Today’s durable student-scientist-teacher partnerships have evolved from yesterday’s one-shot visiting-scientist programs. Lessons learned about the strengths and weaknesses in elementary classrooms have improved and refined the way educators think about these partnerships. Little research exists to document short-term scientists' effectiveness in classroom programs (Larson, Liston, Thiry, & Graf, 2007). The assumption is that a visit from a scientist will improve children’s perceptions of scientists. Bozdin and Gerhinger (2001) and Flick (1990) reported that visiting scientists decreased stereotypical beliefs about scientists. However, Buck, Leslie-Pelecky & Kirby (2002) reported no change in students’ stereotypical images of scientists when three female scientists visited an upper elementary classroom. Farland-Smith (2009) found that interactions with various scientists over a week-long period at a science camp demonstrated a positive impact on middle school girls’ perceptions of scientists. Grossman & Farland-Smith (2020) evaluated the impact of virtual, discussion-based interactions with five scientists on middle school students’ perceptions of scientists. They discovered through technology students’ perceptions of what scientists do, where scientists work, and what scientists look like could be broadened. Therefore, classroom technologies may have opened up new opportunities for disrupting scientists' problematic stereotypes and have supported students in developing more expansive perceptions of science and scientists. Therefore, the kinds of visits and relationships between students, scientists, and teachers can be multifaceted and effective in providing benefits for all involved and thus, worthy of investigation.

Key Terms in this Chapter

Elementary School: Formalized education between the ages of 5-10.

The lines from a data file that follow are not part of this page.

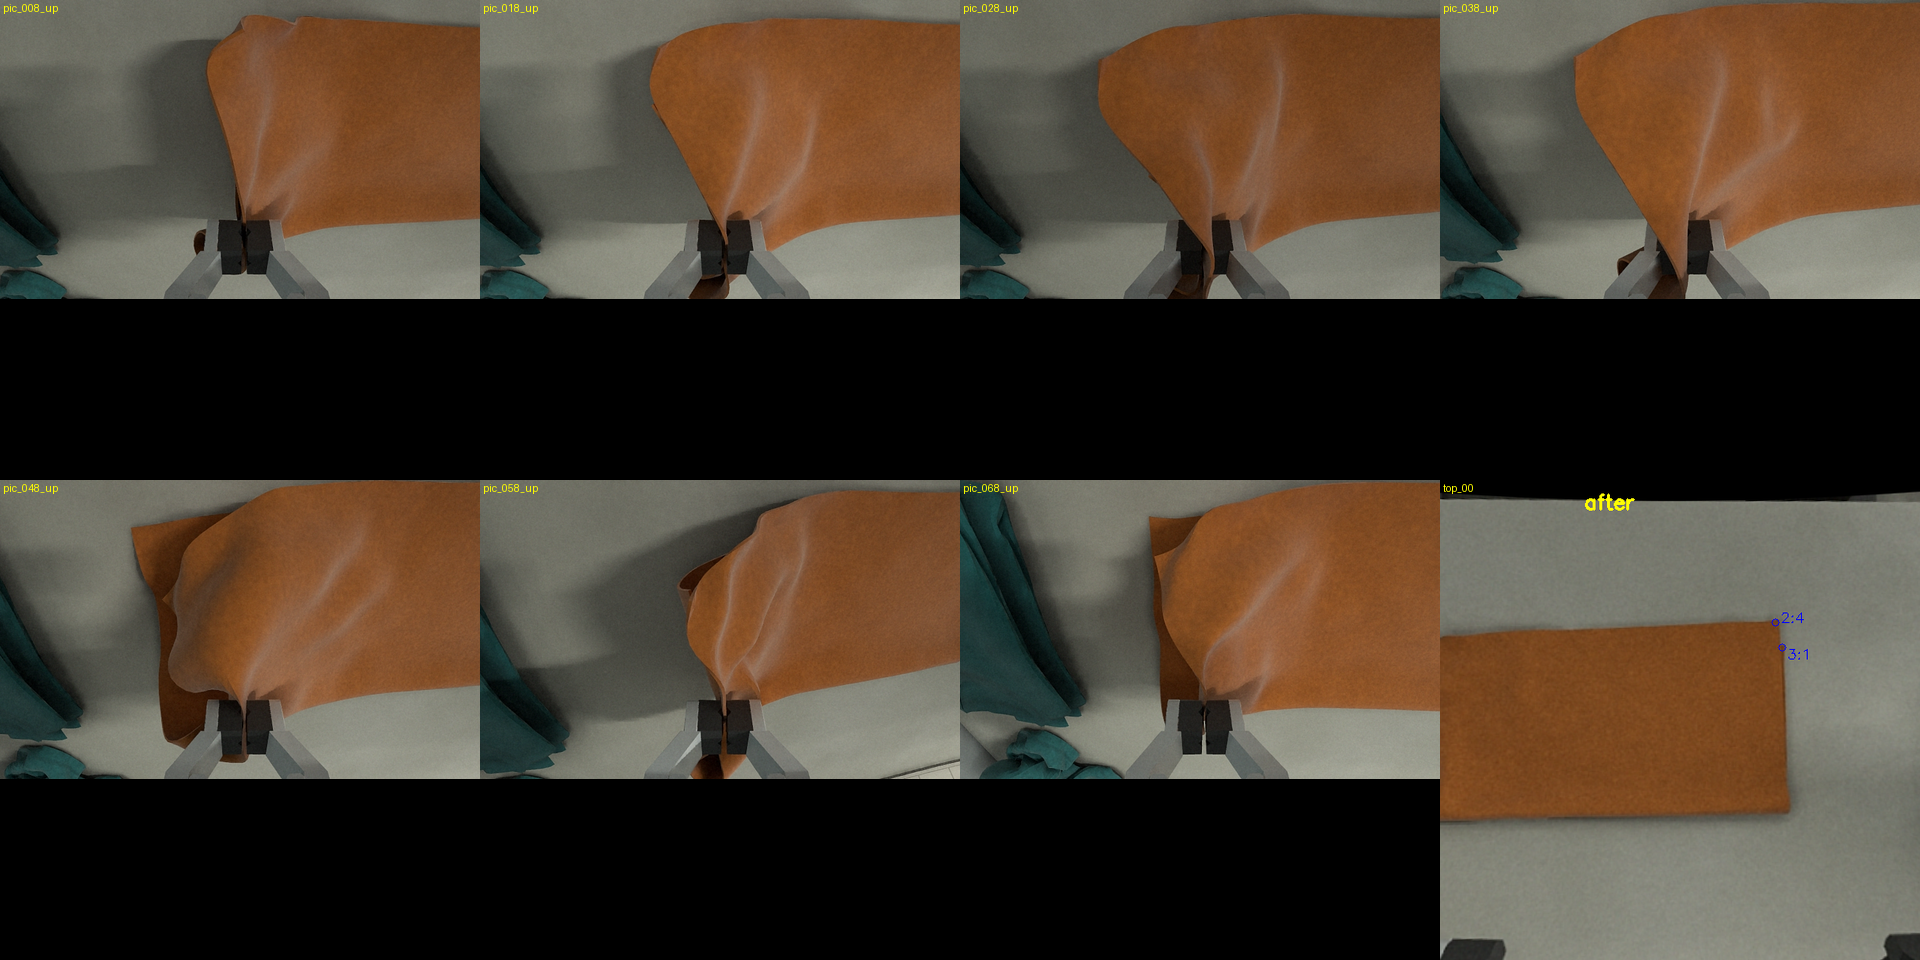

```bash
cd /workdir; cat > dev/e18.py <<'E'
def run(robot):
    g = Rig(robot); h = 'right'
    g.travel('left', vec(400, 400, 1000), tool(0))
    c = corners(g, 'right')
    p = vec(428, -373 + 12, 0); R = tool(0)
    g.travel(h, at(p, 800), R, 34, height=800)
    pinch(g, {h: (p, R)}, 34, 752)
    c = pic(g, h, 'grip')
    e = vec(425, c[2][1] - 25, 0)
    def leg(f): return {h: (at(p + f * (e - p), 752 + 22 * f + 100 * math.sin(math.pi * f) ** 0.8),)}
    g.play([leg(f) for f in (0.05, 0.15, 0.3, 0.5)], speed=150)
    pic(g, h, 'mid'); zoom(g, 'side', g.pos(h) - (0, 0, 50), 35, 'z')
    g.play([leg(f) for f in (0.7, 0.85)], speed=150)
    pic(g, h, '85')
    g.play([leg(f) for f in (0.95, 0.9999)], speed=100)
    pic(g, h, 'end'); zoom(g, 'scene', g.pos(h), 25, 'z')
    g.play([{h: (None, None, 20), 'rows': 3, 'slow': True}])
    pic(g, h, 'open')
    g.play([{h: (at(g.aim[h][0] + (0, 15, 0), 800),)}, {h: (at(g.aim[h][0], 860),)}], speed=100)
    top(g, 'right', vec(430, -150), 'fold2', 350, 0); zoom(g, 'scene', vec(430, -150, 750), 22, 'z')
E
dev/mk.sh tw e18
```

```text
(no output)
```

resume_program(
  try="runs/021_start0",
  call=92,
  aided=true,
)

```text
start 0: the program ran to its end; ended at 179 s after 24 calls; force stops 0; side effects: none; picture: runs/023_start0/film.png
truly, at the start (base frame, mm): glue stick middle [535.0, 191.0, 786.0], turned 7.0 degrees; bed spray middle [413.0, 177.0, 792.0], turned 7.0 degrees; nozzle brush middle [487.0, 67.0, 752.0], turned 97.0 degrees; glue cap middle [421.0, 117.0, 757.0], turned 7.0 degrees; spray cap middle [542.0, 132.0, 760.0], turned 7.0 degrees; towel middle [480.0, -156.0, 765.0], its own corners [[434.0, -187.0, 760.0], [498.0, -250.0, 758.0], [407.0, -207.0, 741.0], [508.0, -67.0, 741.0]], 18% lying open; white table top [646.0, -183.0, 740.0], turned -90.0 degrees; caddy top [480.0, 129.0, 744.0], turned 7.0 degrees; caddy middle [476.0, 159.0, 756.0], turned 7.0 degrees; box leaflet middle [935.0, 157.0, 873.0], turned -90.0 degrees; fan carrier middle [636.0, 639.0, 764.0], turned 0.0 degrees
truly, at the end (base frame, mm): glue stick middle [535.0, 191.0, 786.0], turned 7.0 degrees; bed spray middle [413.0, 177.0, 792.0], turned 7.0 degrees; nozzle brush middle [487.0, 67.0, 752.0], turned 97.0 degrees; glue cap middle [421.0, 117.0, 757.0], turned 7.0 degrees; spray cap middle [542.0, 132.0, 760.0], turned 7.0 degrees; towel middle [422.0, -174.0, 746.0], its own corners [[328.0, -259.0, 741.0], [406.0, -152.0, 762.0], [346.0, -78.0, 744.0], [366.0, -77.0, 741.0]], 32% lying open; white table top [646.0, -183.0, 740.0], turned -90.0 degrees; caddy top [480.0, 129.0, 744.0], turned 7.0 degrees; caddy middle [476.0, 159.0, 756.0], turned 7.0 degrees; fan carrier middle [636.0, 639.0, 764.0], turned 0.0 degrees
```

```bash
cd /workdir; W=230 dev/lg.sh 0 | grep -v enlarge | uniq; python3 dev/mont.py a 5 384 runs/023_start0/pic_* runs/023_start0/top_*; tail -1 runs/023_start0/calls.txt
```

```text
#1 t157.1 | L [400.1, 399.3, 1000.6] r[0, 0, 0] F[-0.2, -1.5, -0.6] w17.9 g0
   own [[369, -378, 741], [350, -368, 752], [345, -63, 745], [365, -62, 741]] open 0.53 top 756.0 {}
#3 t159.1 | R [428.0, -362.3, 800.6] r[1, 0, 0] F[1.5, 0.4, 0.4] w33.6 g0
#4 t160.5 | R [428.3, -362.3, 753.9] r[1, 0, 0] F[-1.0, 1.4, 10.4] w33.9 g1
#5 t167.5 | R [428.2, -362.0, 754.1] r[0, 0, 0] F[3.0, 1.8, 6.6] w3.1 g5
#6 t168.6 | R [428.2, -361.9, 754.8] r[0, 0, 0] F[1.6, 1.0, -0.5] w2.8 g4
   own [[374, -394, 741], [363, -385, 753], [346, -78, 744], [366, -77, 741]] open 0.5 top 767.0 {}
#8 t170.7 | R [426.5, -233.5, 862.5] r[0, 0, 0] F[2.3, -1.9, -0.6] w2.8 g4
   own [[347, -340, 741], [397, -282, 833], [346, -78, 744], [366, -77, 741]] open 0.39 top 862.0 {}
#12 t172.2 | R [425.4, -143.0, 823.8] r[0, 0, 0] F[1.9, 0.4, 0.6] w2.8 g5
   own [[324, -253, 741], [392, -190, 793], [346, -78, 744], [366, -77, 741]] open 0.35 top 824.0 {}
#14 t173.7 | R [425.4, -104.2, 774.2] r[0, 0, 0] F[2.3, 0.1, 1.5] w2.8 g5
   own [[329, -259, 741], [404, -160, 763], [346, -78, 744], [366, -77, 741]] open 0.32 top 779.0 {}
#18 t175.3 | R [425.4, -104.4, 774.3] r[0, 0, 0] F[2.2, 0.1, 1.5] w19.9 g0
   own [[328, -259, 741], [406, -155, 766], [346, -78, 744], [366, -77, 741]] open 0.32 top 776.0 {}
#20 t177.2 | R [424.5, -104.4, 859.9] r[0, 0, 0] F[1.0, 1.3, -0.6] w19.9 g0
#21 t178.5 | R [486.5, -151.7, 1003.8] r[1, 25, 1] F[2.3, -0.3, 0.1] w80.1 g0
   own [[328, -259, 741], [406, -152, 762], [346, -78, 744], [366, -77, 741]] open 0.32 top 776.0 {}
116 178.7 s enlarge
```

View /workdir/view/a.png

Knowledgeable Other: An individual who serves as “the teacher” and dispenses knowledge to others.

Zone of Proximal Development: The distance between the actual developmental level (determined by independent problem solving) and the level of potential development (determined through problem solving) under guidance from an adult/teacher or in collaboration with more capable peers.

Visiting Scientists: Individuals who may be professional scientists or non-professional scientists and visit classrooms to share their knowledge.

Science Vocabulary: Words and or language specific to the discipline of science.

Triad: Triads are systems of three parties in which each party interacts directly and reciprocally with another party and can also operate as an intermediary between the other two parties.

Student-Scientist-Teacher Partnership: Integrative partnerships in which students, teachers, and scientists are involved and benefit.